We noted a robust and moderate to strong positive correlation (Spearman coefficient 0.3–0.72) between FOLH1 expression and angiogenesis GES scores across all studies, a finding that consistently reached statistical significance ( P < 0.001 for all signatures across the 5 trial datasets; Fig. 1 ). FOLH1 expression was also significantly associated with surface expression of the endothelial marker CD31 (PECAM-1) on IF staining in the IM-150 cohort (Spearman coefficient: 0.26, P < 0.001).

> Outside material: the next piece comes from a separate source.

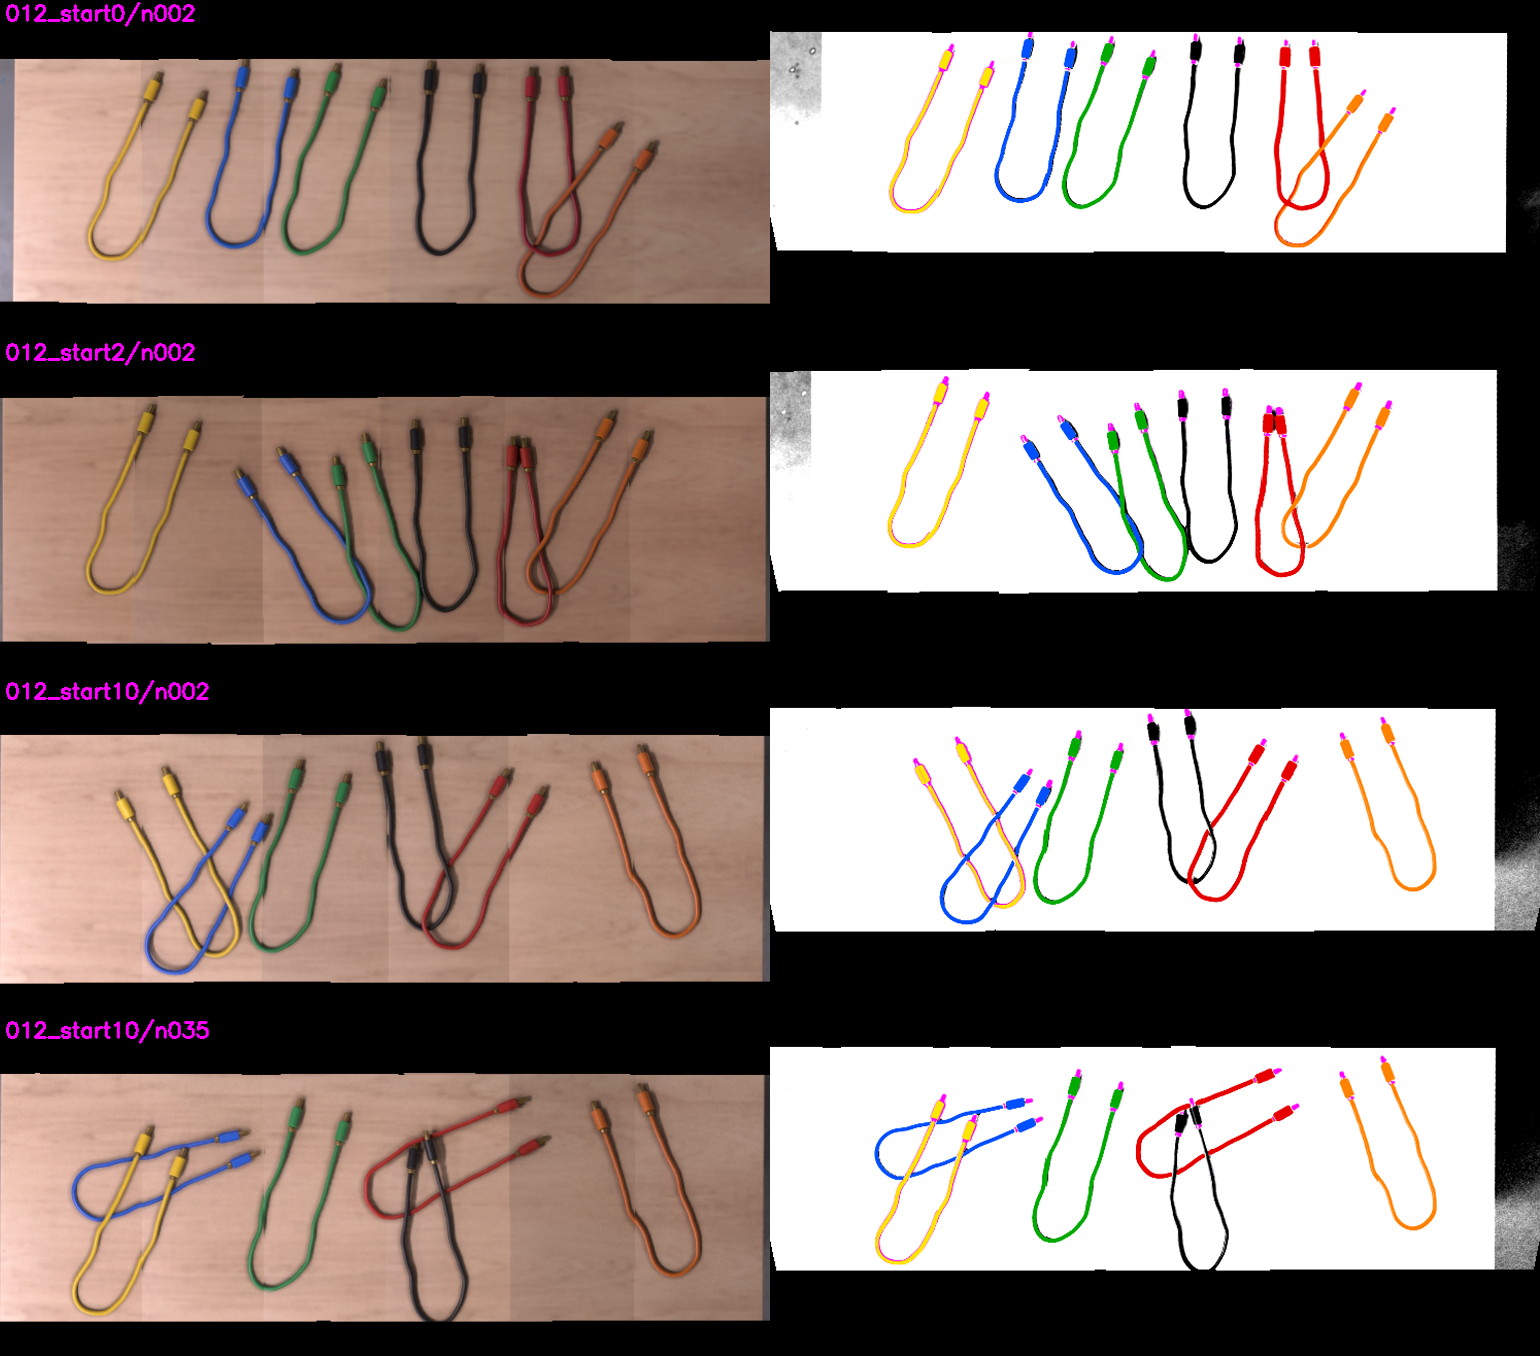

In contrast, a weak and inconsistent correlation (Spearman coefficient < 0.2, P = 0.01–1.0) was identified between FOLH1 and immune-checkpoint molecule expression (PD1, PDL1, CTLA4), as well as immune-infiltration GES scores ( Fig. 1 ) such as McDermott_Teff [ ], CD8.T.cells [ ], JAVELIN_immune [ ], and TIS/IIS [ ]. However, we noted a consistent weak-moderate but positive correlation (Spearman coefficient 0.2–0.4, P < 0.01) with Pan_F_TGFB [ ] and ESTIMATE-stromal [ ] signatures, which have been associated with tumor-associated macrophage (TAM)–mediated immunosuppression and worse outcomes in ccRCC [ , ].
3.2
FOLH1 expression is associated with response to tyrosine-kinase inhibitors in ccRCC
High TME angiogenesis levels inferred by the above angiogenesis GESs have been associated with improved survival outcomes in the sunitinib arms of COMPARZ, IM-151, and JR-101, respectively [ , , ]. We asked whether FOLH1 expression, measured by within-study quantile FOLH1 expression level (qFOLH1), could also predict PFS and/or OS in the 4 cohorts for which survival outcome data was available (COMPARZ, IM-151, CM-214, and JR-101). On univariable Cox-PHR, we found qFOLH1 levels to be associated with improved PFS in 4 of 4 cohorts and improved OS in 2 of 2 cohorts. This association met the conventional P ≤ 0.05 cutoff for statistical significance for PFS in COMPARZ (HR = 0.88, 95% CI = 0.78–1, P = 0.05), IM-151 (HR = 0.89; 95% CI = 0.82–0.97, P = 0.004) and JR-101 (HR = 0.89; 95% CI = 0.81–0.99, P = 0.03) but not CM-214 (HR = 0.92, 95% CI = 0.78–1.1, P = 0.34). Meta-analysis of qFOLH1 correlation with PFS in all 4 cohorts showed an overall association with improved PFS (HR = 0.89; 95% CI = 0.85–0.94, P < 0.0001; Fig. 2 A). The association between 3 angiogenesis GESs and PFS in these cohorts mirrored those of FOLH1 expression, with significant association between within-study quantile scores for GES and PFS in the sunitinib arms of COMPARZ, IM-151, and JR-101 ( P < 0.05), but not for PFS in the CM-214 cohort, except for JAVELIN_angio (HR = 0.82, 95% CI 0.70–0.97, P = 0.02 for PFS in CM-214). Overall associations between FOLH1 expression and angiogenesis scores with PFS in the sunitinib arms of the combined cohorts are shown in Fig. 2 B and Fig. 1 , showing a similar overall trend of improved PFS with higher FOLH1 expression and GES scores.